A growing body of data have pointed to the prognostic role of circulating PDMPs concentrations in various kinds of cancers40,41. However, it is unclear whether there may be a correlation between serum PDMPs levels and severity plus clinical outcomes in patients with ACI. Our study not only demonstrated that serum PDMPs levels were highly associated with the severity of the neurological deficit estimated by infarction volume and NIHSS score at admission, but also showed that serum PDMPs levels were highly correlated with the functional outcome based on mRS score at 6 months after onset of stroke. Furthermore, we performed ROC analysis to reveal that serum PDMPs levels displayed a good prognostic predictive ability. Overall, it is plausible that increased serum PDMPs levels should be associated with 6-month poor prognosis of ACI, substantializing serum PDMPs as a potential prognostic biomarker of ACI.
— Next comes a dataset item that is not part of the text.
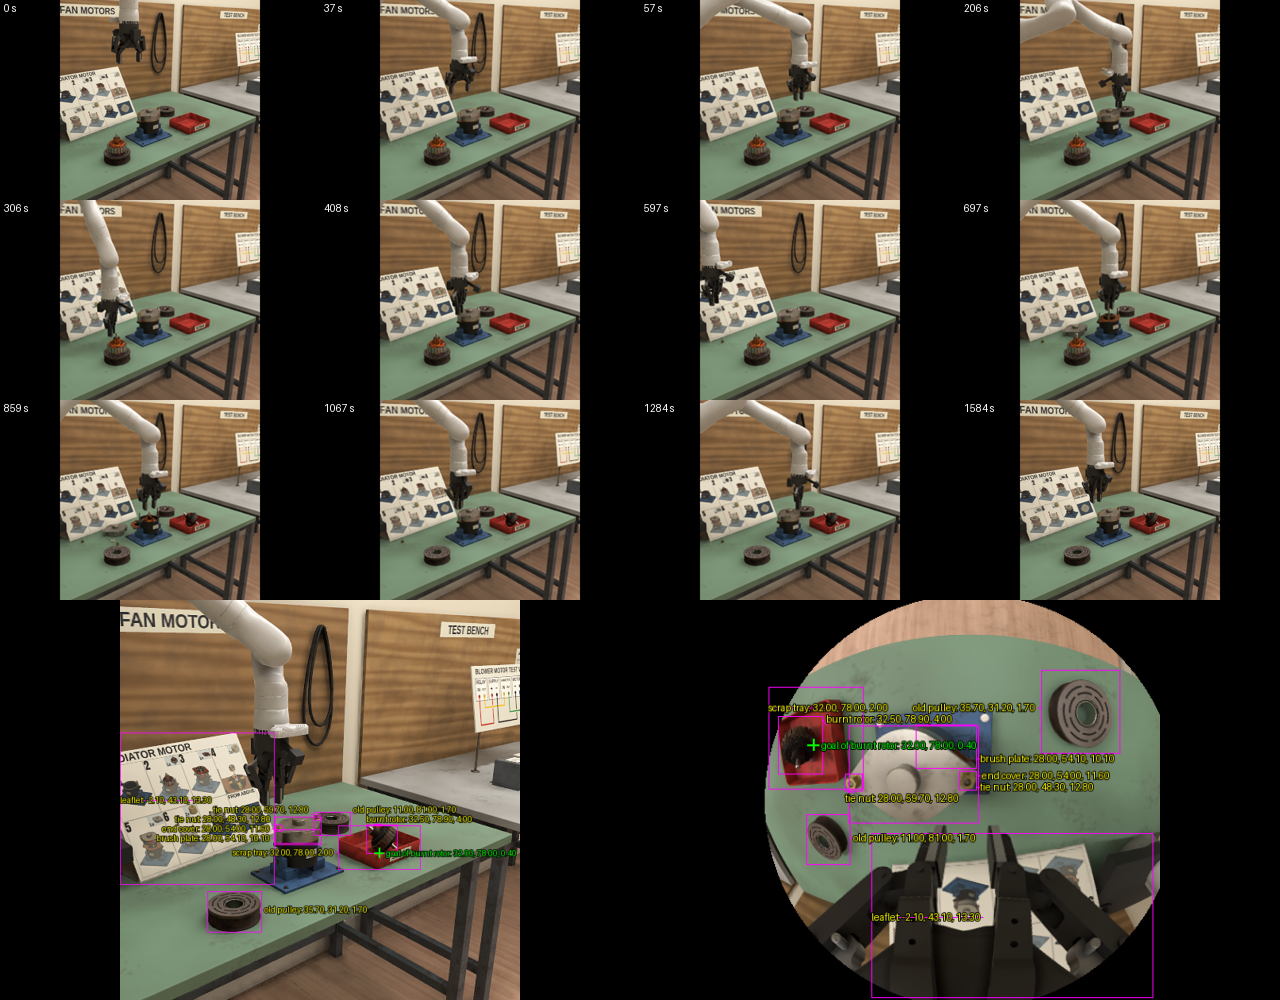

Although a series of statistical methods were applied here to reveal some interesting results that serum PDMPs may be a potential prognostic biomarker of ACI, the current study has several limitations. First, this is a single-center study, which is characterized by a relatively small sample size, and therefore, a further cohort study with a larger sample size is required to prove our conclusions. Second, although there may be coexpression of some specific antigens between megakaryocyte-derived microparticles and PDMPs in healthy individuals, the PDMPs ELISA kit in the study used two monoclonal antibodies against glycoproteins CD42a and CD42b, which have not been detected in megakaryocyte-derived microparticles42. Thus, the kit had good specificity. Functional differences between the two microparticles would be the direction of future researches. Third, some relevant variables (such as age, diabetes and hypertension) were unbalanced between ACI patients and health controls. The further matching cohorts were needed to determine the difference in serum PDMPs levels. Finally, serum PDMPs levels were measured in a time point after ACI in this study and dynamic change of serum PDMPs levels is not detected. Investigating serial change of its level in future may be of clinical significance. Whereas, the current study was a pilot and exploratory study, which could provide some new information for the further studies. Thus, the independent and multicenter studies measuring serial PDMP levels were needed to validate the findings.

Conclusions

This study confirmed that increased serum PDMPs levels at admission are strongly relevant to the severity determined by infarction volume and admission NIHSS scores. Moreover, elevated serum PDMPs levels could assist in predicting the risk of END occurrence and poor prognosis at 6 months after ACI in patients, indicating that PDMPs in serum might have the potential to be a useful prognostic biomarker in patients with ACI.